Allow me to quote the text on the jacket:"Kumar and Raman are champion kite-flyers, and Lakshmi makes superb burfis. The friends are blessed. They play by the Kaveri River. They learn about life from the peanut-seller. Most of all, they have each other. Then, a small mistake shatters this childhood idyll.
Snaking through the landscape of Tamil Nadu, Cool Cut follows the friends to Madras and into a house of eunuchs. These are shrill times too. Led by a superstar chief minister, MGR, the Tamil people are on the boil. They do not want Hindi. Tamil, after all, is the language of dreams.
In unblinking, lyrical prose, Sharad P. Paul brings alive the fabulous politics of caste, gender and language in south India. But Cool Cut, finally, is a human tale of painful severance and soaring joyful redemption."
That last paragraph? True. Every word. Add sparsely elegant to unblinking lyrical prose. Add a sense of wonder and discovery. The cool juxtaposition of political upheaval and religious magic. This story has magical elements that defy the magical realism genre. There are miracles performed by the gods, no different from the miracle of men who set themselves on fire for their political leaders. The unity or the equality of belief is the underlying motif. The belief in the power of the gods, the eunuchs, the film-star-turned-Chief Minister - one is no stranger or more exotic than the other.

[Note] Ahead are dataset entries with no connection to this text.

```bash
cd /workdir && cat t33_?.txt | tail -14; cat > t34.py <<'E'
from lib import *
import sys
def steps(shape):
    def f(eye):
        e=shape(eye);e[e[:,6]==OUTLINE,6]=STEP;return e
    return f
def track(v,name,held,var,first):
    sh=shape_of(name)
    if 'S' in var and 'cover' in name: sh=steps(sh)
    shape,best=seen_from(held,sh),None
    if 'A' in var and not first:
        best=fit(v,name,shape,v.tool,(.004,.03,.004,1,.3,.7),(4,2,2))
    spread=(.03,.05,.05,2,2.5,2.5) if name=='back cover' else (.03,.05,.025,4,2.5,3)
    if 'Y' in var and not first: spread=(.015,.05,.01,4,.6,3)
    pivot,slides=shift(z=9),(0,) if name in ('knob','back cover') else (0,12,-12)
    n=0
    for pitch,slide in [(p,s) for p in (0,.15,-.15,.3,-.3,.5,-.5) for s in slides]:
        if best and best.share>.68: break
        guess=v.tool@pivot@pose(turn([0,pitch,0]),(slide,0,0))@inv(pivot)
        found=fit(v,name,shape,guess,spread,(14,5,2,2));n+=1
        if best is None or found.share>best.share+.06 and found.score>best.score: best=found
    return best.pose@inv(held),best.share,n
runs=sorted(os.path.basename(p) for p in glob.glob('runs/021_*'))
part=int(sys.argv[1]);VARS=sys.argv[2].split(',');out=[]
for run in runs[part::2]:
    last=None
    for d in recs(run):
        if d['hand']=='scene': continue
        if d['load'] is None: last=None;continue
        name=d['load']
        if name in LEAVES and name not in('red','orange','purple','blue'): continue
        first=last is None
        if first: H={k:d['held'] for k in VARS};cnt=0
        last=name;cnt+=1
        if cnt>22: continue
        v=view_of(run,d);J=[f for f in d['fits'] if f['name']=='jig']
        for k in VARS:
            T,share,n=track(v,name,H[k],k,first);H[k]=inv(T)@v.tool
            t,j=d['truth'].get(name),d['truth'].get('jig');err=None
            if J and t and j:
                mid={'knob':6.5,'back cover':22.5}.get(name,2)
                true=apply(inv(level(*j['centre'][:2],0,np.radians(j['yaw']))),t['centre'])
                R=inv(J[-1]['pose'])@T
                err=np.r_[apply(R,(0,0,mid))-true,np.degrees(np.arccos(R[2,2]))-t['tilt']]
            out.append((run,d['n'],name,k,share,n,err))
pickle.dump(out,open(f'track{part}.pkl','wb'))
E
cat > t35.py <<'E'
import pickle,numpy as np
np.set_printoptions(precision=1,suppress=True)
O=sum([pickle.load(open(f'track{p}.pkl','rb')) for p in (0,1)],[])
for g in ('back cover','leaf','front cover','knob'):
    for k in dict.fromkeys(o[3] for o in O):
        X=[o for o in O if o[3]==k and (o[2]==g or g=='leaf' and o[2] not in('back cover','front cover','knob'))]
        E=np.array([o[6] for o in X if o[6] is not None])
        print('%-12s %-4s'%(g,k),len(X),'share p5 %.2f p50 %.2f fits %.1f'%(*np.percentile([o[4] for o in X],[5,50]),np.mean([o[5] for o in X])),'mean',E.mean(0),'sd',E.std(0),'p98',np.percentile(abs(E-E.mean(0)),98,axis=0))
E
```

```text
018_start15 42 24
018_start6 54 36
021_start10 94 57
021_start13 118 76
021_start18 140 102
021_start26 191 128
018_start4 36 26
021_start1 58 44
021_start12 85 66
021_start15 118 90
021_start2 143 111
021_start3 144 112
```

The narrative is congealed sunshine, warm, light, golden and you can look straight into its heart. Well, yeah, it gets syrupy and cloyingly sweet in parts. Just like burfi - the recipe is included after the end note. This book is pure delight.
Allow me another quote from the book:"Kumar says we dream in Tamil because it is a very quiet language. It lingers in the background of our dreams, never threatening to overwhelm our imagination; unlike Hindi. Hindi is noise. Hindi can be used to describe what happens every day, but you cannot dream in Hindi." Ha.